If all this sounds more like death to PowerPoint, far from it. So, what does Slide by Slide bring to the table? Our designers' client list for a start, including such multi-national stellar names as L’Oreal, Unilever, Acer, Coca-Cola and Ogilvy & Mather, the latter the legendary ad agency whose founder was reputed to be one of the inspirations behind Mad Men. Clearly, these are the kind of companies that do not, and cannot, afford to work with anyone other than the best. What we do instead is understand that a PowerPoint designer is ultimately only as good as the brief. These clients know what they want, and that is what they get – clear, informative, individual and entertaining slides backed by crisp, concise copy, all delivered with an eye to strong corporate branding.

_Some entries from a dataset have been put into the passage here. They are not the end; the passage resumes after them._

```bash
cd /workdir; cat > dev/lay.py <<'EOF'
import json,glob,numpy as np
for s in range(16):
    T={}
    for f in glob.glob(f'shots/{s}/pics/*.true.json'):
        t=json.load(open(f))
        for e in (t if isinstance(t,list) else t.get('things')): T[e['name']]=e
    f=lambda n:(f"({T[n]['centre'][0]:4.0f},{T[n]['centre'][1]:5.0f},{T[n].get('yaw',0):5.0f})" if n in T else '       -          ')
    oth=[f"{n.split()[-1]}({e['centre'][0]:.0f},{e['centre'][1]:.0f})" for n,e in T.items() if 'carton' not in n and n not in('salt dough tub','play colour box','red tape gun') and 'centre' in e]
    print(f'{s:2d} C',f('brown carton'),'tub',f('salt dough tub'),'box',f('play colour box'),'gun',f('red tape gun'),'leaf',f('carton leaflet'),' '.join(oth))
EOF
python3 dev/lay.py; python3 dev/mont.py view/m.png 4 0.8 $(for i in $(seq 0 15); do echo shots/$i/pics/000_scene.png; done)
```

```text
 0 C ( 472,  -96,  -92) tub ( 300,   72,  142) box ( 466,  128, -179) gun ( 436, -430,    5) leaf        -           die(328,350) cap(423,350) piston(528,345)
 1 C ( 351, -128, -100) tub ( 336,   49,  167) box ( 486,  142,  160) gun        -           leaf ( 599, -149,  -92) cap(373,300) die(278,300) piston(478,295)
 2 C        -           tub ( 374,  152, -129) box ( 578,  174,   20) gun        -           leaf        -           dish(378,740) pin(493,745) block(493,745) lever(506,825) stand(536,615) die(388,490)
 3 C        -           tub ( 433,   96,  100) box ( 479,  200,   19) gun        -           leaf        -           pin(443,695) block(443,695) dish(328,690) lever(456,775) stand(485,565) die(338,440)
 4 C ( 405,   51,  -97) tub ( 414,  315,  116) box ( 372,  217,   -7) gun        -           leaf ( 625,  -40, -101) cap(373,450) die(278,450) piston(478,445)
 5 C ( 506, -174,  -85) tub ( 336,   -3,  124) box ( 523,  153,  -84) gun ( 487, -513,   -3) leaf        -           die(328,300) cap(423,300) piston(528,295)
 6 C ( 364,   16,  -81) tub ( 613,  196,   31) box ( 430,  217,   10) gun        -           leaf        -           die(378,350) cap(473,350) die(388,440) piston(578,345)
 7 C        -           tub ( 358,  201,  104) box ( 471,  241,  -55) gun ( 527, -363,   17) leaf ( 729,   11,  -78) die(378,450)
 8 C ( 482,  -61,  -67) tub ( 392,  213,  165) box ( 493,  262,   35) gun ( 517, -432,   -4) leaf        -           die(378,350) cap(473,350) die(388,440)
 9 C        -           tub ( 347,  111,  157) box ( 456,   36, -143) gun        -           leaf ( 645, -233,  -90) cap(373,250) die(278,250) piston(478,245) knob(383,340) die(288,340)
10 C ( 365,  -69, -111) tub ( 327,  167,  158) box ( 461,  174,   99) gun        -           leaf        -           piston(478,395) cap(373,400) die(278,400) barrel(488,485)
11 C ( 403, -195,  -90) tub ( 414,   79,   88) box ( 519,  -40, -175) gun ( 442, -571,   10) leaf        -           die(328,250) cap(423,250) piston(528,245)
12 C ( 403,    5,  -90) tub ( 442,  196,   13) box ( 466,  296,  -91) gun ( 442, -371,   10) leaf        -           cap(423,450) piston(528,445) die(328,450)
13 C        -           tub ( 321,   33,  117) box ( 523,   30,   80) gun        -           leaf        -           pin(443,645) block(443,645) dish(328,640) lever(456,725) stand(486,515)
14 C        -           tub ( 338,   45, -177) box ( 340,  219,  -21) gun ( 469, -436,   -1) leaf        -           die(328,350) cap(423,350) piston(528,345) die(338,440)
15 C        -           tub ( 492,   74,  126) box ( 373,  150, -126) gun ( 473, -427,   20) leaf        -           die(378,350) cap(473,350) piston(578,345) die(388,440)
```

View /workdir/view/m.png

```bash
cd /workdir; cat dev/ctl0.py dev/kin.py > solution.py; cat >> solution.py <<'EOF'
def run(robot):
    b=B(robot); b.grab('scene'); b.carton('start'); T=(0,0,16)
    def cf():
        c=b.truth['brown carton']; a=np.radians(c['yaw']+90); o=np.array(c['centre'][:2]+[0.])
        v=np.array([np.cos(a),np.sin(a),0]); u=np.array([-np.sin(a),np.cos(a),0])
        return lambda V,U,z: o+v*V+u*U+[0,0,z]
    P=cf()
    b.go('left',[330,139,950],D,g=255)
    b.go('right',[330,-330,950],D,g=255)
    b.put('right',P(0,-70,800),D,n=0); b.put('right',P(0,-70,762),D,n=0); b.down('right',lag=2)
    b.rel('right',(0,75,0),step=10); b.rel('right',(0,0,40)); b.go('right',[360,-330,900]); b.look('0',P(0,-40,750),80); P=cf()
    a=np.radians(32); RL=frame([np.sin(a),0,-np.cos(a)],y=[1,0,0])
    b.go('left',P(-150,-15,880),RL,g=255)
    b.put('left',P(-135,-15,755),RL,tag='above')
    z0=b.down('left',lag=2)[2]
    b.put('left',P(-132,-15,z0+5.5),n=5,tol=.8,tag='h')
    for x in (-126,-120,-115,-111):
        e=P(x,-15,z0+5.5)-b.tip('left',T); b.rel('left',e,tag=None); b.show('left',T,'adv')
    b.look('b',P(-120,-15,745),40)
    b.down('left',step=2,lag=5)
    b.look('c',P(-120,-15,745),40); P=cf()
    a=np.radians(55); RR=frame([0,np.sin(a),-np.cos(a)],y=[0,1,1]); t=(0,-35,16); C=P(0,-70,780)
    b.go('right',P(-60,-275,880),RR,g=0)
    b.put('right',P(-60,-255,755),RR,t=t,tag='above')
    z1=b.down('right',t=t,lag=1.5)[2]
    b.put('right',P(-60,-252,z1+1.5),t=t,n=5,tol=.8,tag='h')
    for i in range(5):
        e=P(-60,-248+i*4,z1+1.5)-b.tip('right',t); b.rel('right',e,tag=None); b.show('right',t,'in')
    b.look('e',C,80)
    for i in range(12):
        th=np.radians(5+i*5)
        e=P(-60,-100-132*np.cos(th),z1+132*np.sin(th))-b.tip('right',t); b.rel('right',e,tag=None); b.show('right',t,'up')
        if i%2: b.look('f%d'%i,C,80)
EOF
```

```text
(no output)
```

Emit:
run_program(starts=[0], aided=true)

Slide by Slide is a UK team based in Manila and we work primarily with Asian clients who share the same time-zone, so a Skype video conference with, for example, Hong Kong, Singapore or Shanghai, is possible within normal office hours. All presentations are assessed by an in-house team before presentation to a client, working on the principle that if a novice in your particular field can understand it, so too will your target audience.

We bring professional, affordable presentation-design to all industries, with an emphasis on being memorable and persuasive, using beautifully-designed slides at low cost by utilising talented multimedia designers, backed by copywriters, animators and illustrators of the highest order. And we understand that spaghetti is for eating. Over to you, General.